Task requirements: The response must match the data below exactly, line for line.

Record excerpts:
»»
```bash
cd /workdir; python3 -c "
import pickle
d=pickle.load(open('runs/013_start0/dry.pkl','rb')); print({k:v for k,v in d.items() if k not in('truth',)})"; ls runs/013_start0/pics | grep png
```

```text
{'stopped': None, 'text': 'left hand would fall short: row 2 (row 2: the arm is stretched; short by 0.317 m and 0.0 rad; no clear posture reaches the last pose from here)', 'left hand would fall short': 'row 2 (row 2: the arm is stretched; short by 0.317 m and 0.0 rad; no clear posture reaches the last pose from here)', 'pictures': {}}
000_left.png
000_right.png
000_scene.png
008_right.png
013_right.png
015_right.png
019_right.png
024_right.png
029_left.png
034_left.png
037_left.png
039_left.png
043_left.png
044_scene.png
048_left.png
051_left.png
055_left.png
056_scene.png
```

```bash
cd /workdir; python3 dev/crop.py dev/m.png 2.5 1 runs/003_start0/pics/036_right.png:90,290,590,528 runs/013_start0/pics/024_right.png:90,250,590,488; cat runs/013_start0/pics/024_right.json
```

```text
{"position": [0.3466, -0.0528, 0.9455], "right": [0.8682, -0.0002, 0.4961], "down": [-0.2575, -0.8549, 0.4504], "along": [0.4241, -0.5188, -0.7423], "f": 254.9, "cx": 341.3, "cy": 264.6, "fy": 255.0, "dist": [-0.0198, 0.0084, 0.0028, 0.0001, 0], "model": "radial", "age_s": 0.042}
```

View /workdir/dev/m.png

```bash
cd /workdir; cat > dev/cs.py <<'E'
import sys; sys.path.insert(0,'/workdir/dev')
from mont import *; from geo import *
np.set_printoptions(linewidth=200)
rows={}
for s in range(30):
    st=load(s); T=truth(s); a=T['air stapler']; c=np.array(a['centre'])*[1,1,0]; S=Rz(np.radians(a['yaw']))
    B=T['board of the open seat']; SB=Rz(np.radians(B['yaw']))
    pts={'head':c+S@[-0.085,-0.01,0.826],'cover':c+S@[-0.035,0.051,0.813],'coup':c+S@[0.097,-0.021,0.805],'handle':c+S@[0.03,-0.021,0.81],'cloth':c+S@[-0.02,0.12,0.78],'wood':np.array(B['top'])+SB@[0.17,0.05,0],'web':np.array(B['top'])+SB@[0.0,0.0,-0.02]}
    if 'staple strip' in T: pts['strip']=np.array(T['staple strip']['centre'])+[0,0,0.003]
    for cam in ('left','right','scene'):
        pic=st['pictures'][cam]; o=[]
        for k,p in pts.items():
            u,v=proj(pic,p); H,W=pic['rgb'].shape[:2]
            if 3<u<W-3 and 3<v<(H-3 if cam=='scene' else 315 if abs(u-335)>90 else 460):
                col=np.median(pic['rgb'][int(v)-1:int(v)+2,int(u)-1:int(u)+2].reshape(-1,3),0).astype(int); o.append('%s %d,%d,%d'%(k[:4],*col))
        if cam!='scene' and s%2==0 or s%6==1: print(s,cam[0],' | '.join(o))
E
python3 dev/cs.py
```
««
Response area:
```bash
cd /workdir; python3 -c "
import pickle
d=pickle.load(open('runs/013_start0/dry.pkl','rb')); print({k:v for k,v in d.items() if k not in('truth',)})"; ls runs/013_start0/pics | grep png
```

```text
{'stopped': None, 'text': 'left hand would fall short: row 2 (row 2: the arm is stretched; short by 0.317 m and 0.0 rad; no clear posture reaches the last pose from here)', 'left hand would fall short': 'row 2 (row 2: the arm is stretched; short by 0.317 m and 0.0 rad; no clear posture reaches the last pose from here)', 'pictures': {}}
000_left.png
000_right.png
000_scene.png
008_right.png
013_right.png
015_right.png
019_right.png
024_right.png
029_left.png
034_left.png
037_left.png
039_left.png
043_left.png
044_scene.png
048_left.png
051_left.png
055_left.png
056_scene.png
```

```bash
cd /workdir; python3 dev/crop.py dev/m.png 2.5 1 runs/003_start0/pics/036_right.png:90,290,590,528 runs/013_start0/pics/024_right.png:90,250,590,488; cat runs/013_start0/pics/024_right.json
```

```text
{"position": [0.3466, -0.0528, 0.9455], "right": [0.8682, -0.0002, 0.4961], "down": [-0.2575, -0.8549, 0.4504], "along": [0.4241, -0.5188, -0.7423], "f": 254.9, "cx": 341.3, "cy": 264.6, "fy": 255.0, "dist": [-0.0198, 0.0084, 0.0028, 0.0001, 0], "model": "radial", "age_s": 0.042}
```

View /workdir/dev/m.png

```bash
cd /workdir; cat > dev/cs.py <<'E'
import sys; sys.path.insert(0,'/workdir/dev')
from mont import *; from geo import *
np.set_printoptions(linewidth=200)
rows={}
for s in range(30):
    st=load(s); T=truth(s); a=T['air stapler']; c=np.array(a['centre'])*[1,1,0]; S=Rz(np.radians(a['yaw']))
    B=T['board of the open seat']; SB=Rz(np.radians(B['yaw']))
    pts={'head':c+S@[-0.085,-0.01,0.826],'cover':c+S@[-0.035,0.051,0.813],'coup':c+S@[0.097,-0.021,0.805],'handle':c+S@[0.03,-0.021,0.81],'cloth':c+S@[-0.02,0.12,0.78],'wood':np.array(B['top'])+SB@[0.17,0.05,0],'web':np.array(B['top'])+SB@[0.0,0.0,-0.02]}
    if 'staple strip' in T: pts['strip']=np.array(T['staple strip']['centre'])+[0,0,0.003]
    for cam in ('left','right','scene'):
        pic=st['pictures'][cam]; o=[]
        for k,p in pts.items():
            u,v=proj(pic,p); H,W=pic['rgb'].shape[:2]
            if 3<u<W-3 and 3<v<(H-3 if cam=='scene' else 315 if abs(u-335)>90 else 460):
                col=np.median(pic['rgb'][int(v)-1:int(v)+2,int(u)-1:int(u)+2].reshape(-1,3),0).astype(int); o.append('%s %d,%d,%d'%(k[:4],*col))
        if cam!='scene' and s%2==0 or s%6==1: print(s,cam[0],' | '.join(o))
E
python3 dev/cs.py
```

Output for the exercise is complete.